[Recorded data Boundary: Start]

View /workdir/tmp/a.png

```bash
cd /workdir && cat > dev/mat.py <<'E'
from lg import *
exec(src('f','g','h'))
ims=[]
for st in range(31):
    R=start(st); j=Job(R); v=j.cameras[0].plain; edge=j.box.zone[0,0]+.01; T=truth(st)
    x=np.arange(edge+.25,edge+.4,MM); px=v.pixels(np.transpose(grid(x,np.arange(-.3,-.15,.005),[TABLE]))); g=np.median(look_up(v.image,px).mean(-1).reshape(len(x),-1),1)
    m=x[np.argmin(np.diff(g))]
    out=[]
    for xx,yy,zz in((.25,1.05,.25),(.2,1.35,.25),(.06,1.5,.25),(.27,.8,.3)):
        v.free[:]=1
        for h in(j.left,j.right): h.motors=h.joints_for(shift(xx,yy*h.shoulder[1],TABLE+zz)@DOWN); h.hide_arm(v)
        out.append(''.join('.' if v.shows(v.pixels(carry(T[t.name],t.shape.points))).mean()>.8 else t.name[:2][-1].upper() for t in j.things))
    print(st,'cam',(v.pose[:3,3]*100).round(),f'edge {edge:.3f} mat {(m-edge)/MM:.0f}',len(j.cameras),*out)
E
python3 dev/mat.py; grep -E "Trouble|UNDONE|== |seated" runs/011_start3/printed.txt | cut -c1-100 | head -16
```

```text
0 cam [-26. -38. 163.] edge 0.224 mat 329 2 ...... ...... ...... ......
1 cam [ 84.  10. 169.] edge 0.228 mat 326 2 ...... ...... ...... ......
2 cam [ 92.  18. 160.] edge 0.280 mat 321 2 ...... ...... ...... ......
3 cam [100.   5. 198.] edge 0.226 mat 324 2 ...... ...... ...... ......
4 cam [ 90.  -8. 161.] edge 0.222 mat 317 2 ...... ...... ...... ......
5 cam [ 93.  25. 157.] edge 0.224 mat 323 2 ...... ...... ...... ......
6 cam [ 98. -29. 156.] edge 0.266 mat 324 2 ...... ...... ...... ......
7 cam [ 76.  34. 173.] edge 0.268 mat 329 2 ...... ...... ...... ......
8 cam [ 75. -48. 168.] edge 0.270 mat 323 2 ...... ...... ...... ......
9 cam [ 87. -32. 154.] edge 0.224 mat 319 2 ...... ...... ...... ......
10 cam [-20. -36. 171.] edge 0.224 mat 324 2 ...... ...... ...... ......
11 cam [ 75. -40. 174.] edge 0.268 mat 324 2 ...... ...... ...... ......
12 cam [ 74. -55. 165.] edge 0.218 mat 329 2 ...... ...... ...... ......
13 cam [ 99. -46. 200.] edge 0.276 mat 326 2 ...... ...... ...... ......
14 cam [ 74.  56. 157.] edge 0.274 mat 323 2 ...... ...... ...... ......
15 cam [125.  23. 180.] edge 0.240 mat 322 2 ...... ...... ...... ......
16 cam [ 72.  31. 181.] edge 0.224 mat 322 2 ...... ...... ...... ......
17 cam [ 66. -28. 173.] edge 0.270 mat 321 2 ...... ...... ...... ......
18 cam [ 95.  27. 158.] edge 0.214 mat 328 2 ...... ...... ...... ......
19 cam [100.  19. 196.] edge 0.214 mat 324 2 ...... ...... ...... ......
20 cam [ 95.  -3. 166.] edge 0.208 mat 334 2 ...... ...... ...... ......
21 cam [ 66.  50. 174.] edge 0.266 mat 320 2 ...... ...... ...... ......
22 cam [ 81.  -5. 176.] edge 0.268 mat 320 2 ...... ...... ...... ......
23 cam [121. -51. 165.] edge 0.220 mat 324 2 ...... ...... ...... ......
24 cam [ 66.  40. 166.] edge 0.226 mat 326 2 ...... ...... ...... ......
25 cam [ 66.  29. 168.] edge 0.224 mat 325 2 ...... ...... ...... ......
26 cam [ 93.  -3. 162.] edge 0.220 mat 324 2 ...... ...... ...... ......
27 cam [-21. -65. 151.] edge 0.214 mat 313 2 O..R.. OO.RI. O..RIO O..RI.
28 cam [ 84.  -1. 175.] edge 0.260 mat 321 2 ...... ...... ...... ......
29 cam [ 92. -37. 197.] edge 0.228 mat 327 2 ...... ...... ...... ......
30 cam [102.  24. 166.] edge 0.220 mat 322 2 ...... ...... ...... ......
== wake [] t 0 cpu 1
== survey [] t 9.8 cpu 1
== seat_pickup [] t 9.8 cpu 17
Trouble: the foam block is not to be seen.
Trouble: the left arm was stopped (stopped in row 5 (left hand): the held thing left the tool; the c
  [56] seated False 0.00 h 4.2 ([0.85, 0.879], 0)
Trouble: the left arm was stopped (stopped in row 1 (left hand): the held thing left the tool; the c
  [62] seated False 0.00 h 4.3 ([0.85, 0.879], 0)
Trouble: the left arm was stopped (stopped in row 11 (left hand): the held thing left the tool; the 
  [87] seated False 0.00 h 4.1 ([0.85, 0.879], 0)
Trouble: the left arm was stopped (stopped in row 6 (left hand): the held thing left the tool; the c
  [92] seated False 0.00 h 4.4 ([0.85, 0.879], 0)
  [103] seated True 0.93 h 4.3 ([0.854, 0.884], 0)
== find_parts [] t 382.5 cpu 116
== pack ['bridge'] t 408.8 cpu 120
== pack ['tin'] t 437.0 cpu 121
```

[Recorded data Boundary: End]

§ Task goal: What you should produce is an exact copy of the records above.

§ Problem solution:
View /workdir/tmp/a.png

```bash
cd /workdir && cat > dev/mat.py <<'E'
from lg import *
exec(src('f','g','h'))
ims=[]
for st in range(31):
    R=start(st); j=Job(R); v=j.cameras[0].plain; edge=j.box.zone[0,0]+.01; T=truth(st)
    x=np.arange(edge+.25,edge+.4,MM); px=v.pixels(np.transpose(grid(x,np.arange(-.3,-.15,.005),[TABLE]))); g=np.median(look_up(v.image,px).mean(-1).reshape(len(x),-1),1)
    m=x[np.argmin(np.diff(g))]
    out=[]
    for xx,yy,zz in((.25,1.05,.25),(.2,1.35,.25),(.06,1.5,.25),(.27,.8,.3)):
        v.free[:]=1
        for h in(j.left,j.right): h.motors=h.joints_for(shift(xx,yy*h.shoulder[1],TABLE+zz)@DOWN); h.hide_arm(v)
        out.append(''.join('.' if v.shows(v.pixels(carry(T[t.name],t.shape.points))).mean()>.8 else t.name[:2][-1].upper() for t in j.things))
    print(st,'cam',(v.pose[:3,3]*100).round(),f'edge {edge:.3f} mat {(m-edge)/MM:.0f}',len(j.cameras),*out)
E
python3 dev/mat.py; grep -E "Trouble|UNDONE|== |seated" runs/011_start3/printed.txt | cut -c1-100 | head -16
```

```text
0 cam [-26. -38. 163.] edge 0.224 mat 329 2 ...... ...... ...... ......
1 cam [ 84.  10. 169.] edge 0.228 mat 326 2 ...... ...... ...... ......
2 cam [ 92.  18. 160.] edge 0.280 mat 321 2 ...... ...... ...... ......
3 cam [100.   5. 198.] edge 0.226 mat 324 2 ...... ...... ...... ......
4 cam [ 90.  -8. 161.] edge 0.222 mat 317 2 ...... ...... ...... ......
5 cam [ 93.  25. 157.] edge 0.224 mat 323 2 ...... ...... ...... ......
6 cam [ 98. -29. 156.] edge 0.266 mat 324 2 ...... ...... ...... ......
7 cam [ 76.  34. 173.] edge 0.268 mat 329 2 ...... ...... ...... ......
8 cam [ 75. -48. 168.] edge 0.270 mat 323 2 ...... ...... ...... ......
9 cam [ 87. -32. 154.] edge 0.224 mat 319 2 ...... ...... ...... ......
10 cam [-20. -36. 171.] edge 0.224 mat 324 2 ...... ...... ...... ......
11 cam [ 75. -40. 174.] edge 0.268 mat 324 2 ...... ...... ...... ......
12 cam [ 74. -55. 165.] edge 0.218 mat 329 2 ...... ...... ...... ......
13 cam [ 99. -46. 200.] edge 0.276 mat 326 2 ...... ...... ...... ......
14 cam [ 74.  56. 157.] edge 0.274 mat 323 2 ...... ...... ...... ......
15 cam [125.  23. 180.] edge 0.240 mat 322 2 ...... ...... ...... ......
16 cam [ 72.  31. 181.] edge 0.224 mat 322 2 ...... ...... ...... ......
17 cam [ 66. -28. 173.] edge 0.270 mat 321 2 ...... ...... ...... ......
18 cam [ 95.  27. 158.] edge 0.214 mat 328 2 ...... ...... ...... ......
19 cam [100.  19. 196.] edge 0.214 mat 324 2 ...... ...... ...... ......
20 cam [ 95.  -3. 166.] edge 0.208 mat 334 2 ...... ...... ...... ......
21 cam [ 66.  50. 174.] edge 0.266 mat 320 2 ...... ...... ...... ......
22 cam [ 81.  -5. 176.] edge 0.268 mat 320 2 ...... ...... ...... ......
23 cam [121. -51. 165.] edge 0.220 mat 324 2 ...... ...... ...... ......
24 cam [ 66.  40. 166.] edge 0.226 mat 326 2 ...... ...... ...... ......
25 cam [ 66.  29. 168.] edge 0.224 mat 325 2 ...... ...... ...... ......
26 cam [ 93.  -3. 162.] edge 0.220 mat 324 2 ...... ...... ...... ......
27 cam [-21. -65. 151.] edge 0.214 mat 313 2 O..R.. OO.RI. O..RIO O..RI.
28 cam [ 84.  -1. 175.] edge 0.260 mat 321 2 ...... ...... ...... ......
29 cam [ 92. -37. 197.] edge 0.228 mat 327 2 ...... ...... ...... ......
30 cam [102.  24. 166.] edge 0.220 mat 322 2 ...... ...... ...... ......
== wake [] t 0 cpu 1
== survey [] t 9.8 cpu 1
== seat_pickup [] t 9.8 cpu 17
Trouble: the foam block is not to be seen.
Trouble: the left arm was stopped (stopped in row 5 (left hand): the held thing left the tool; the c
  [56] seated False 0.00 h 4.2 ([0.85, 0.879], 0)
Trouble: the left arm was stopped (stopped in row 1 (left hand): the held thing left the tool; the c
  [62] seated False 0.00 h 4.3 ([0.85, 0.879], 0)
Trouble: the left arm was stopped (stopped in row 11 (left hand): the held thing left the tool; the 
  [87] seated False 0.00 h 4.1 ([0.85, 0.879], 0)
Trouble: the left arm was stopped (stopped in row 6 (left hand): the held thing left the tool; the c
  [92] seated False 0.00 h 4.4 ([0.85, 0.879], 0)
  [103] seated True 0.93 h 4.3 ([0.854, 0.884], 0)
== find_parts [] t 382.5 cpu 116
== pack ['bridge'] t 408.8 cpu 120
== pack ['tin'] t 437.0 cpu 121
```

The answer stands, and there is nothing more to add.